Who, then, was the auteur of The Wizard of Oz? No single writer can claim that honor, not even the author
of the original book. The producers, Mervyn LeRoy and Arthur Freed, both have their champions. At least four directors worked on the picture, most notably Victor Fleming; but he left before shooting ended (King Vidor was his uncredited replacement) to make Gone With the Wind, ironically enough the movie that dominated the Oscars while The Wizard of Oz won just three: Best Song (“Over the Rainbow”), Best Musical Score, and a Special Award for Judy Garland. The truth is that this great movie, in which the quarrels, sackings, and bungles of all concerned produced what seems like pure, effortless, and somehow inevitable felicity, is as near as dammit to that will-o’-the-wisp of modern critical theory: the authorless text.
Kansas as described by L. Frank Baum is a depressing place, in which everything is gray as far as the eye can see—the prairie is gray and so is the house in which Dorothy lives. As for Auntie Em, “The sun and wind . . . had taken the sparkle from her eyes and left them a sober gray; they had taken the red from her cheeks and lips, and they were gray also. She was thin and gaunt, and never smiled now.” Whereas: “Uncle Henry never laughed. He was gray also, from his long beard to his rough boots.” And the sky? “It was even grayer than usual.” Toto, though, was spared grayness. He “saved Dorothy from growing as gray as her surroundings.” He was not exactly colorful, though his eyes twinkled and his hair was silky. Toto was black.

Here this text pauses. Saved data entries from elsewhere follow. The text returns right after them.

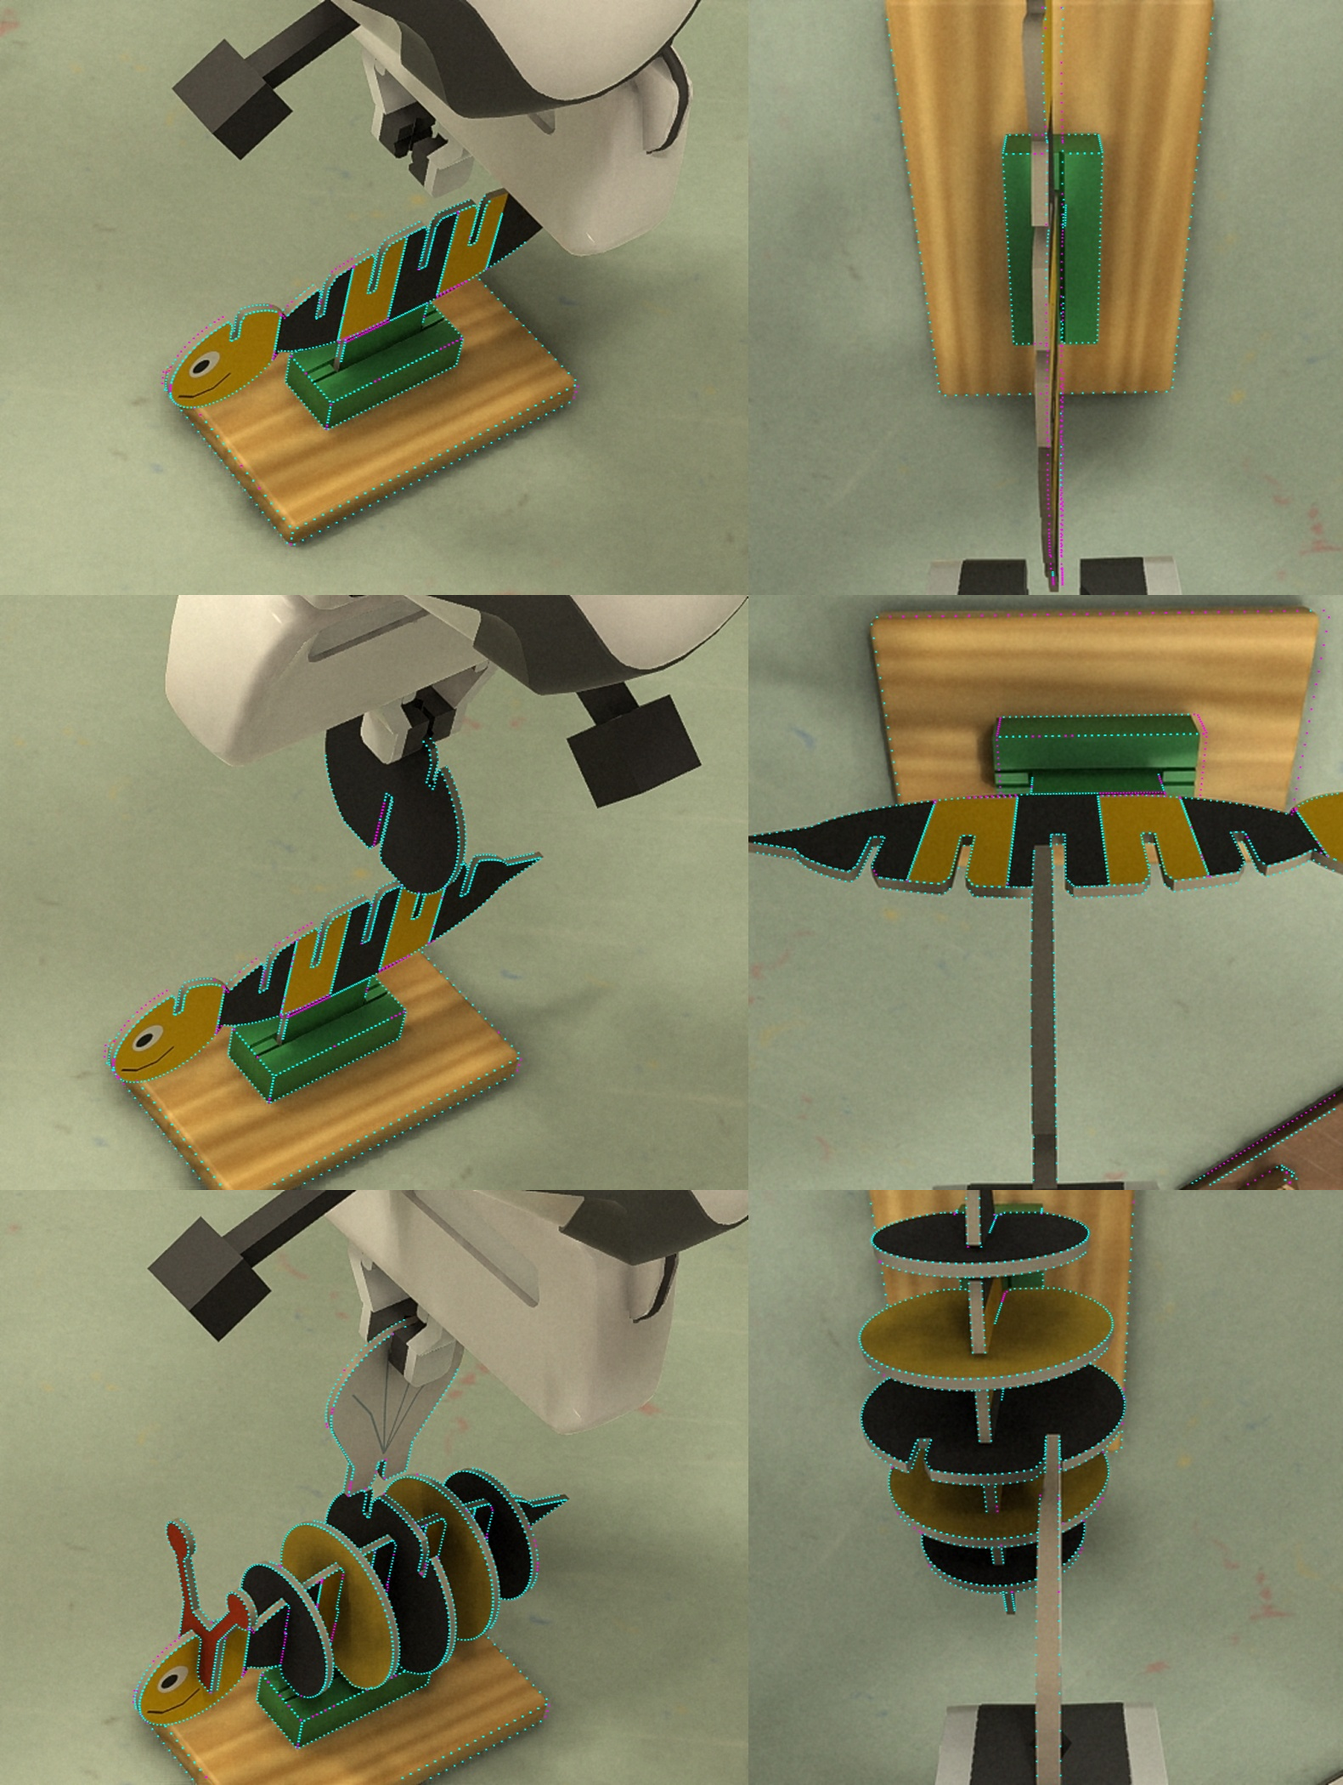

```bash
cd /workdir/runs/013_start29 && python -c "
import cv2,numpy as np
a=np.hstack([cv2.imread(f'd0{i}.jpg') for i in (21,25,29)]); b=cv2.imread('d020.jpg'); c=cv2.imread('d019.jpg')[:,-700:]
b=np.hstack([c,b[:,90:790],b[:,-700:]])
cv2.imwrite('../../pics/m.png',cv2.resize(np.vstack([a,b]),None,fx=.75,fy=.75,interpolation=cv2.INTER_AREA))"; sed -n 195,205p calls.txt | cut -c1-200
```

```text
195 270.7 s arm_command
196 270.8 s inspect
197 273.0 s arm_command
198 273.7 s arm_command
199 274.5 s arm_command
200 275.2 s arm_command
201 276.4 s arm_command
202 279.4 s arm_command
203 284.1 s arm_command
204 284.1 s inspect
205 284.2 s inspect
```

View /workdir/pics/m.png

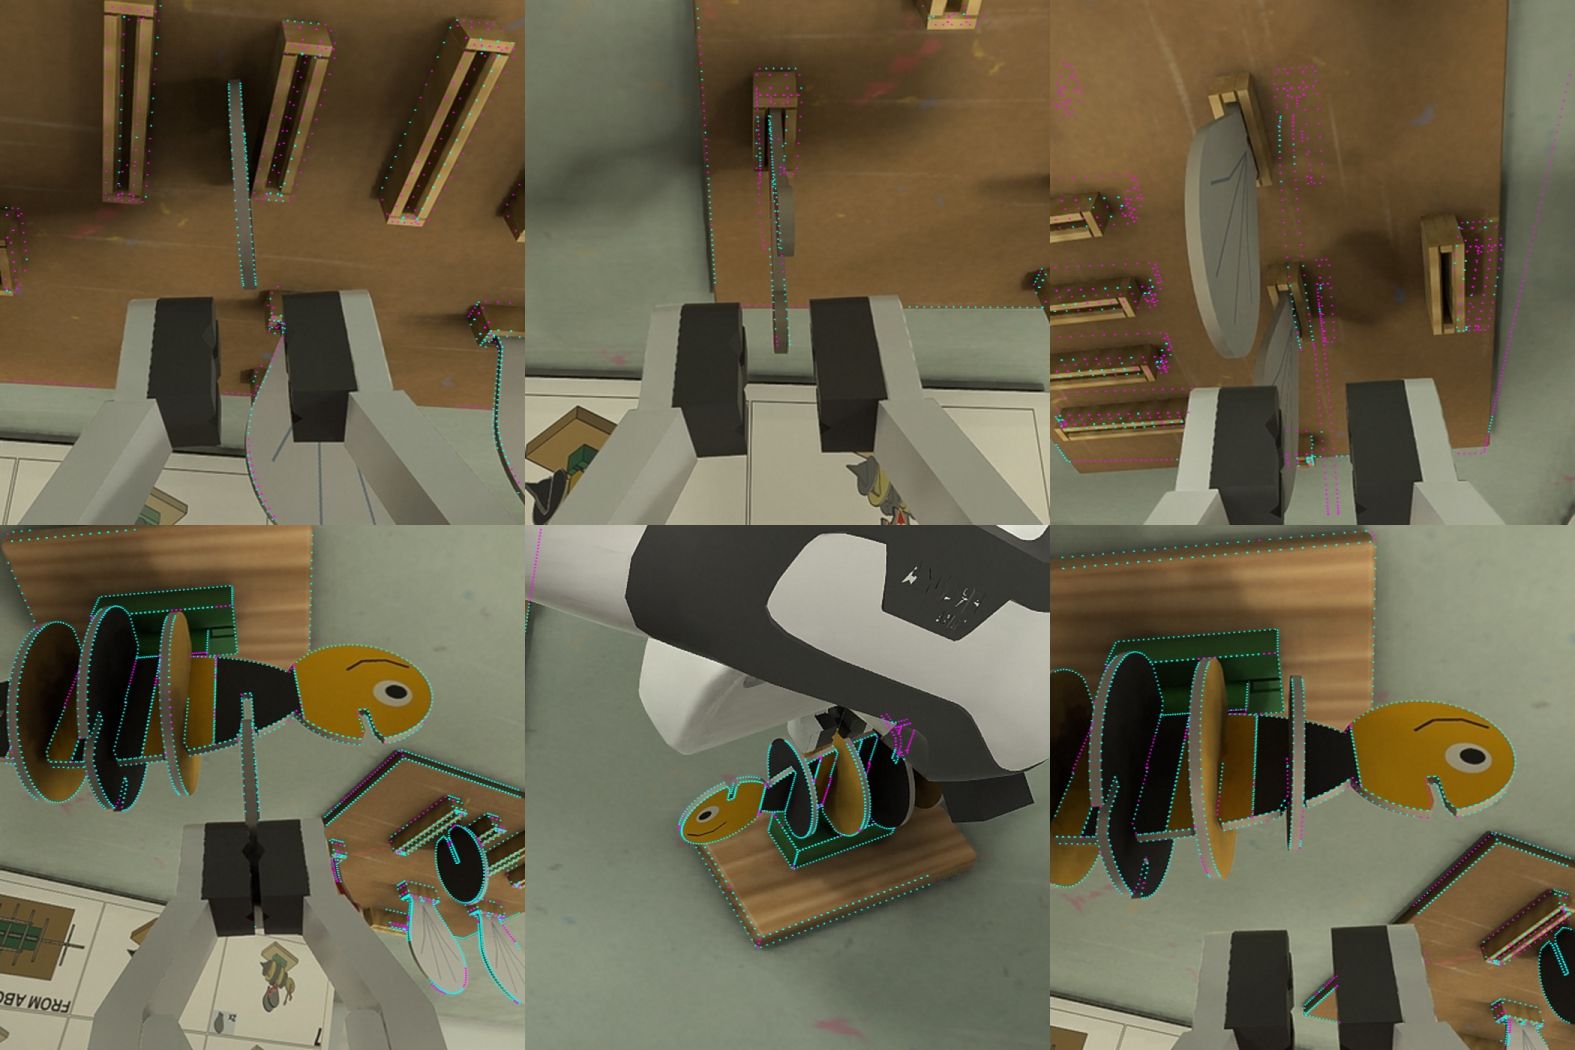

It is out of this grayness—the gathering, cumulative grayness of that bleak world—that calamity comes. The tornado is the grayness gathered together and whirled about and unleashed, so to speak, against itself. And to all this the film is astonishingly faithful, shooting the Kansas scenes in what we call black-and-white but what is in reality a multiplicity of shades of gray, and darkening its images until the whirlwind sucks them up and rips them into pieces.
There is, however, another way of understanding the tornado. Dorothy has a surname: Gale. And in many ways Dorothy is the gale blowing through this little corner of nowhere. She demands justice for her little dog while the adults give in meekly to the powerful Miss Gulch. She is prepared to interrupt the gray inevitability of her life by running away but is so tenderhearted that she runs back again when Professor Marvel tells her that Auntie Em is distraught that she has fled. Dorothy is the life-force of this Kansas, just as Miss Gulch is the force of death; and perhaps it is Dorothy’s turmoil, the cyclone of feeling unleashed by the conflict between Dorothy and Miss Gulch, that is made actual in the great dark snake of cloud that wriggles across the prairie, eating the world.